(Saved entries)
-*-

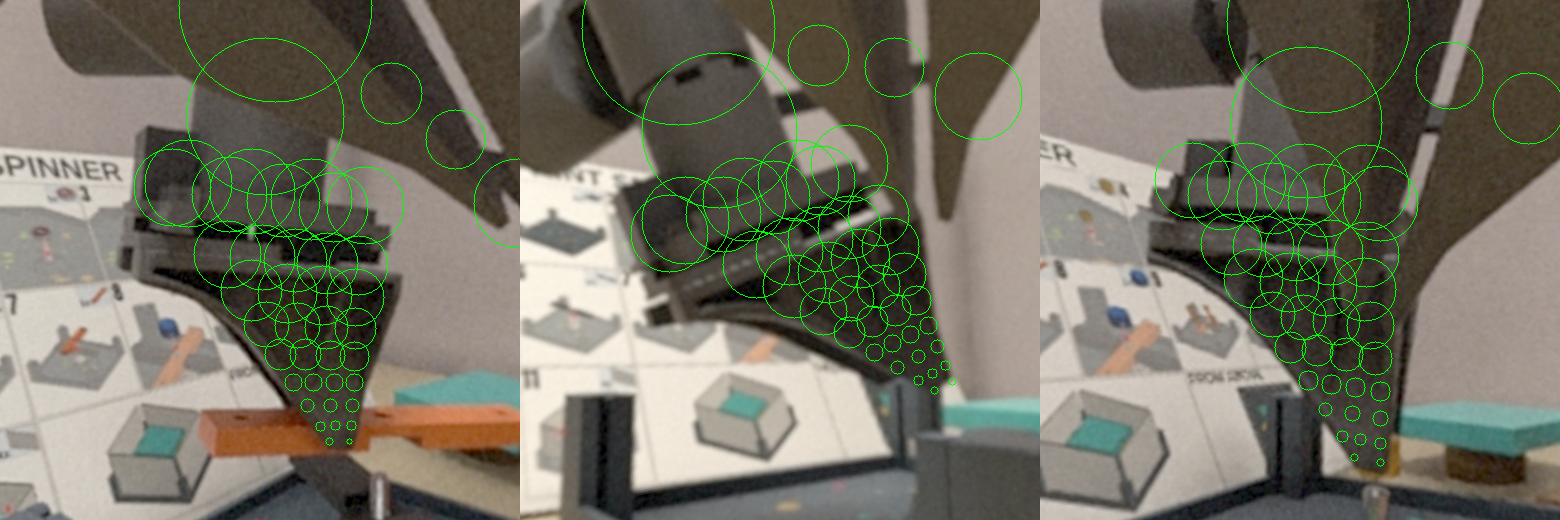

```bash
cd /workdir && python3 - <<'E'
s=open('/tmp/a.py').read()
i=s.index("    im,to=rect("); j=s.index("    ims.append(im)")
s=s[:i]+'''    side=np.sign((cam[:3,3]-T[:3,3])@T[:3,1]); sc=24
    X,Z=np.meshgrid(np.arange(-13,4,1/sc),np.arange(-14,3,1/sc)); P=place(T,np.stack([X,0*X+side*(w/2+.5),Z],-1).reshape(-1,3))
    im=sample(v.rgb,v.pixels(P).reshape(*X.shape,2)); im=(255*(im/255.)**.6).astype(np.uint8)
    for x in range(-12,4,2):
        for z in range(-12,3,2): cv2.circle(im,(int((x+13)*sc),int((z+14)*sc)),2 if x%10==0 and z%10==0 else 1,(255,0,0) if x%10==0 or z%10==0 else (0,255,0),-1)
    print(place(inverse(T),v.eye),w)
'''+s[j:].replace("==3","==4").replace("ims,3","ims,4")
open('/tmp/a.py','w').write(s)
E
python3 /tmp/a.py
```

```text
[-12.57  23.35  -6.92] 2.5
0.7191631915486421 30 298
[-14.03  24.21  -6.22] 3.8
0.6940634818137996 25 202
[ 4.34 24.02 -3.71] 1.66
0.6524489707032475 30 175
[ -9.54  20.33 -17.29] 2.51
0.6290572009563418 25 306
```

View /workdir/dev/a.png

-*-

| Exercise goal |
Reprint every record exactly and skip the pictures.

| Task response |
```bash
cd /workdir && python3 - <<'E'
s=open('/tmp/a.py').read()
i=s.index("    im,to=rect("); j=s.index("    ims.append(im)")
s=s[:i]+'''    side=np.sign((cam[:3,3]-T[:3,3])@T[:3,1]); sc=24
    X,Z=np.meshgrid(np.arange(-13,4,1/sc),np.arange(-14,3,1/sc)); P=place(T,np.stack([X,0*X+side*(w/2+.5),Z],-1).reshape(-1,3))
    im=sample(v.rgb,v.pixels(P).reshape(*X.shape,2)); im=(255*(im/255.)**.6).astype(np.uint8)
    for x in range(-12,4,2):
        for z in range(-12,3,2): cv2.circle(im,(int((x+13)*sc),int((z+14)*sc)),2 if x%10==0 and z%10==0 else 1,(255,0,0) if x%10==0 or z%10==0 else (0,255,0),-1)
    print(place(inverse(T),v.eye),w)
'''+s[j:].replace("==3","==4").replace("ims,3","ims,4")
open('/tmp/a.py','w').write(s)
E
python3 /tmp/a.py
```

```text
[-12.57  23.35  -6.92] 2.5
0.7191631915486421 30 298
[-14.03  24.21  -6.22] 3.8
0.6940634818137996 25 202
[ 4.34 24.02 -3.71] 1.66
0.6524489707032475 30 175
[ -9.54  20.33 -17.29] 2.51
0.6290572009563418 25 306
```

View /workdir/dev/a.png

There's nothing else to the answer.